Most Kids with ADHD Aren't Getting the Treatment They Need

Nearly two and a half million children in the U.S. have ADHD—but less than one-third have a treatment plan that includes consistent medication use, researchers say.

Wednesday September 5th - 11:19am

Nearly nine percent of children in the U.S. have attention-deficit disorder, but fewer than half have been diagnosed with the condition or are receiving appropriate treatment, according to a groundbreaking new study that used the DSM-IV to determine the prevalence of ADHD.

A team of researchers surveyed 3,082 children aged eight to 15 years old who had participated in the National Health and Nutrition Examination Survey. From 2001 to 2004, Tanya E. Froehlich, M.D., of the Cincinnati Children's Hospital Medical Center, and her colleagues interviewed parents about their children's symptoms in the prior year, whether they were diagnosed with ADHD, and whether they had taken medication.

The researchers concluded that 8.7 percent of those surveyed—equivalent to about 2.4 million American children—met the diagnostic criteria for ADHD, but fewer than half (47.9 percent) had received a diagnosis by a health professional, and most weren't getting the medication they needed. Among children with ADHD, only 38.8 percent received medication in the last year, and even fewer (32 percent) received medication on a regular basis.
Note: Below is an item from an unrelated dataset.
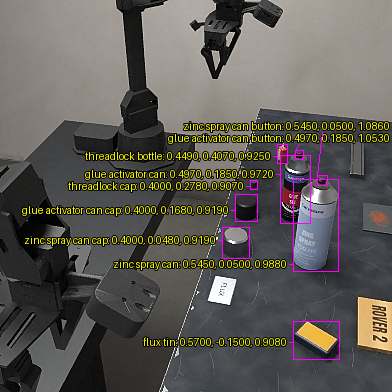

Froehlich and her colleagues also found that children in low-income homes were least likely to be on a consistent treatment plan, even though they were the most likely to have ADHD. (Researchers attributed the higher presence of ADHD in this group to risk factors such as prenatal tobacco exposure, lead exposure, and low birth weight.) What's more, boys were twice as likely to have ADHD, but girls were more likely go undiagnosed, and white children were more likely to have ADHD than were Hispanic and black children.

"There is a public perception that U.S. children are overdiagnosed and overmedicated for ADHD," said Froehlich, in a press release. "But what is clear from our study is that, among U.S. children currently suffering from the disorder, the opposite problem of underdiagnosis and undertreatment of ADHD appears to be occurring."

Robert Kahn, M.D., a physician at Cincinnati Children's and the study's senior author, added, "Our report is not a call for increased use of medication, but certainly is a call for improved efforts to diagnose ADHD so that children with the disorder can receive the most appropriate treatment."

The findings were published in the September issue of Archives of Pediatrics & Adolescent Medicine.